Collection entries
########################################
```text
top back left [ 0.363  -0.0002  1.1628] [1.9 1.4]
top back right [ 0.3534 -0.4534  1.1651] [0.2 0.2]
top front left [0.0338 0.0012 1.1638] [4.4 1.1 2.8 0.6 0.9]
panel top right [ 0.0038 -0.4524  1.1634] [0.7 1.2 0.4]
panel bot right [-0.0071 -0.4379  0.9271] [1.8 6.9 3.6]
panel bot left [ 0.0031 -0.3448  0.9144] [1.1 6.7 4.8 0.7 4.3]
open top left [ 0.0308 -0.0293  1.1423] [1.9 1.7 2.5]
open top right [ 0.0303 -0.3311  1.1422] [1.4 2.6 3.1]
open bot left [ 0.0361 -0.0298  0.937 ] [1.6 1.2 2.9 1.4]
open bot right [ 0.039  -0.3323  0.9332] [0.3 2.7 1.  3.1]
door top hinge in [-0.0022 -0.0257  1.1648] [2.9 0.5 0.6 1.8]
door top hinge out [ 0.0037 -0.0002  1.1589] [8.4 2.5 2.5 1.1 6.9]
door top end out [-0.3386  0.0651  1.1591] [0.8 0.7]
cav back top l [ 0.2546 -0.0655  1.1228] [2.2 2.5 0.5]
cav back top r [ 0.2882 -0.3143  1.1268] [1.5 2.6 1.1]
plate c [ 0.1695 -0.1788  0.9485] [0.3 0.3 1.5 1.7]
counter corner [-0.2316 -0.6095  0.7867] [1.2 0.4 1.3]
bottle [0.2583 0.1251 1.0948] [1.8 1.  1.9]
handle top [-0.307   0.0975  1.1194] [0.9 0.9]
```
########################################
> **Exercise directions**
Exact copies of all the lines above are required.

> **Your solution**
```text
top back left [ 0.363  -0.0002  1.1628] [1.9 1.4]
top back right [ 0.3534 -0.4534  1.1651] [0.2 0.2]
top front left [0.0338 0.0012 1.1638] [4.4 1.1 2.8 0.6 0.9]
panel top right [ 0.0038 -0.4524  1.1634] [0.7 1.2 0.4]
panel bot right [-0.0071 -0.4379  0.9271] [1.8 6.9 3.6]
panel bot left [ 0.0031 -0.3448  0.9144] [1.1 6.7 4.8 0.7 4.3]
open top left [ 0.0308 -0.0293  1.1423] [1.9 1.7 2.5]
open top right [ 0.0303 -0.3311  1.1422] [1.4 2.6 3.1]
open bot left [ 0.0361 -0.0298  0.937 ] [1.6 1.2 2.9 1.4]
open bot right [ 0.039  -0.3323  0.9332] [0.3 2.7 1.  3.1]
door top hinge in [-0.0022 -0.0257  1.1648] [2.9 0.5 0.6 1.8]
door top hinge out [ 0.0037 -0.0002  1.1589] [8.4 2.5 2.5 1.1 6.9]
door top end out [-0.3386  0.0651  1.1591] [0.8 0.7]
cav back top l [ 0.2546 -0.0655  1.1228] [2.2 2.5 0.5]
cav back top r [ 0.2882 -0.3143  1.1268] [1.5 2.6 1.1]
plate c [ 0.1695 -0.1788  0.9485] [0.3 0.3 1.5 1.7]
counter corner [-0.2316 -0.6095  0.7867] [1.2 0.4 1.3]
bottle [0.2583 0.1251 1.0948] [1.8 1.  1.9]
handle top [-0.307   0.0975  1.1194] [0.9 0.9]
```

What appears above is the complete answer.